The Navy has yet to sign on to a roundtable convened by state and federal environmental regulators to share information and chart an action plan for remediating fuel contamination caused by the Navy’s Red Hill fuel facility, according to the U.S. Environmental Protection Agency. As a result, work on the plan has been stalled for the past couple of months.
Gabriela Carvalho, the EPA’s Red Hill project coordinator, said the action plan is expected to be a collection of all the environmental work that is underway and that needs to be done to remediate contamination from Red Hill fuel releases and restore the polluted groundwater.
“The goal of the action plan is to communicate with key stakeholders and the public how remediation of Red Hill contamination will happen over the next several years,” she said during a Nov. 9 Fuel Tank Advisory Committee meeting.

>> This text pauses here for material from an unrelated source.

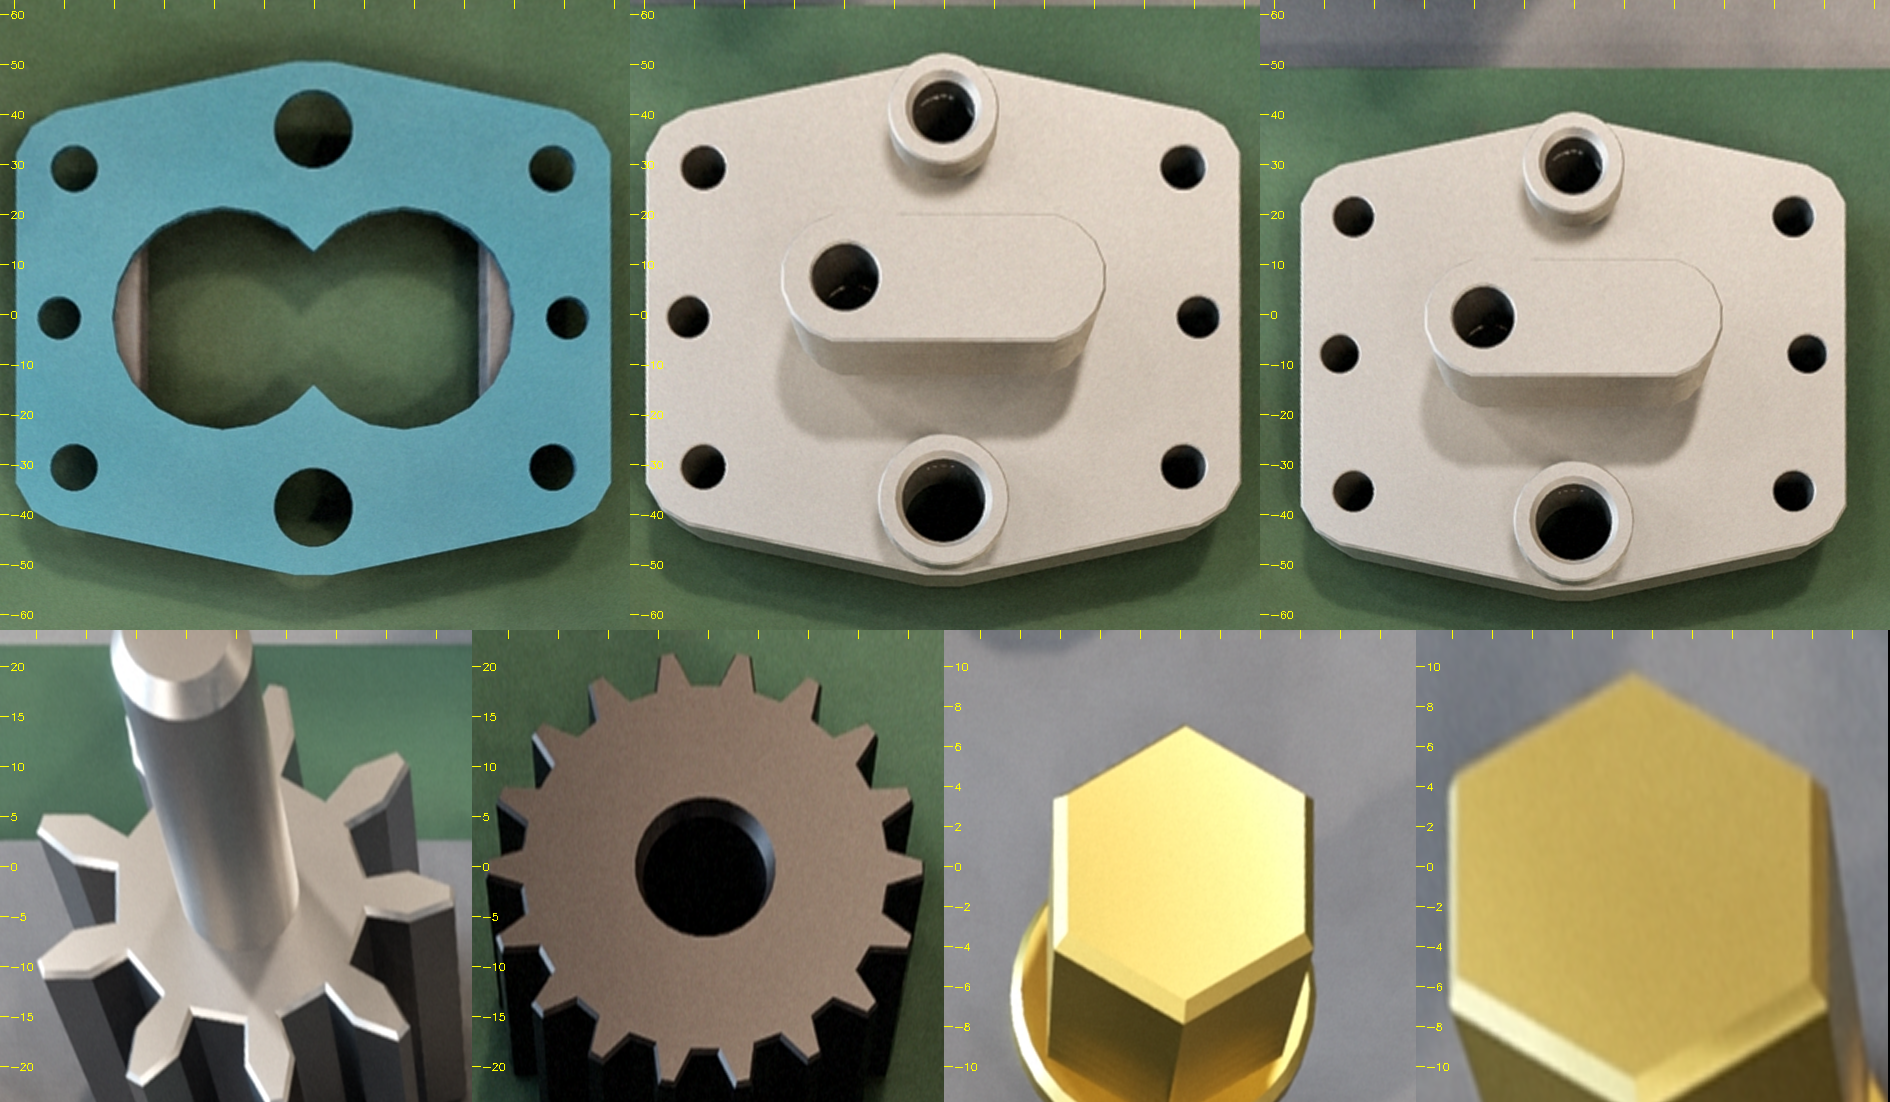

“Progress on developing this action plan has been stalled over the last couple months because the Navy hasn’t been able to commit to participate,” said Carvalho. “We hope that the Navy will commit to participating. We have been in discussions with high-level Navy personnel about this, and we are hopeful that those discussions will continue.”
Rear Adm. Stephen Barnett, commander of Navy Region Hawaii, told the Honolulu Star- Advertiser during the meeting that defense officials in Washington, D.C., are still working out details about what level of participation there will be from the Navy.
“We will be participating; we are just trying to fine-tune the level of participation,” said Barnett.
During a follow-up interview last week, Carvalho said there was no update on the Navy’s participation.
The Navy has for months pledged transparency and collaboration, and the roundtable is intended to facilitate the sharing of information with key agencies that have a stake in water protection. In addition to the EPA and state Department of Health, which have regulatory authority over Red Hill, the committee includes the Honolulu Board of Water Supply, which supplies most of Oahu’s drinking water and is entrusted with protecting the resource, the Commission on Water Resource Management, which ensures that water is pumped from wells at sustainable levels that protect the aquifer, and the U.S. Geological Survey, which lends its scientific expertise.
The Pentagon announced in March that it would permanently shut down the Red Hill facility, which includes 20 underground fuel tanks and a system of pipelines that extend to Pearl Harbor. The decision was made amid a public backlash against the Navy after fuel from the facility leaked in 2021 and contaminated the Navy’s drinking water system, which serves about 93,000 customers in and around Joint Base Pearl Harbor-Hickam.
Closure of the facility triggers environmental requirements, including an investigation into historic fuel releases at the site and an analysis of what remediation is needed.
Navy documents and records that date back to the 1940s, when the facility was constructed, indicate that there may have been at least 76 fuel leaks from Red Hill over the decades totaling 180,000 gallons of fuel. However, records are spotty.
Some of the remediation efforts began in 2015, when the Navy signed on to an administrative order of consent with the EPA and DOH following a 27,000- gallon fuel leak from the facility. Other cleanup requirements are being driven by an interagency drinking water team formed to deal with the immediate emergency of 2021’s drinking water contamination and other state regulatory requirements, according to the EPA.
The roundtable “is really a way to sit down and meet with these key water protection and public trust agencies to share information and make sure that as work is underway, as it has been underway, to remediate contamination that these key stakeholders have an opportunity to provide input early and often throughout the process,” Carvalho told the Star-Advertiser.
Part of the remediation efforts include drilling monitoring wells to determine where fuel contamination may be migrating. While most of those wells are being overseen by the Navy, the Honolulu Board of Water Supply is also installing monitoring wells.
“The Navy has been very open in sharing with us recently the potential locations, and we are trying to collaborate on that so we are working together,” said Lau. “But I think that the regulators also need to be on board, and I think this roundtable needs to proceed as soon as possible.”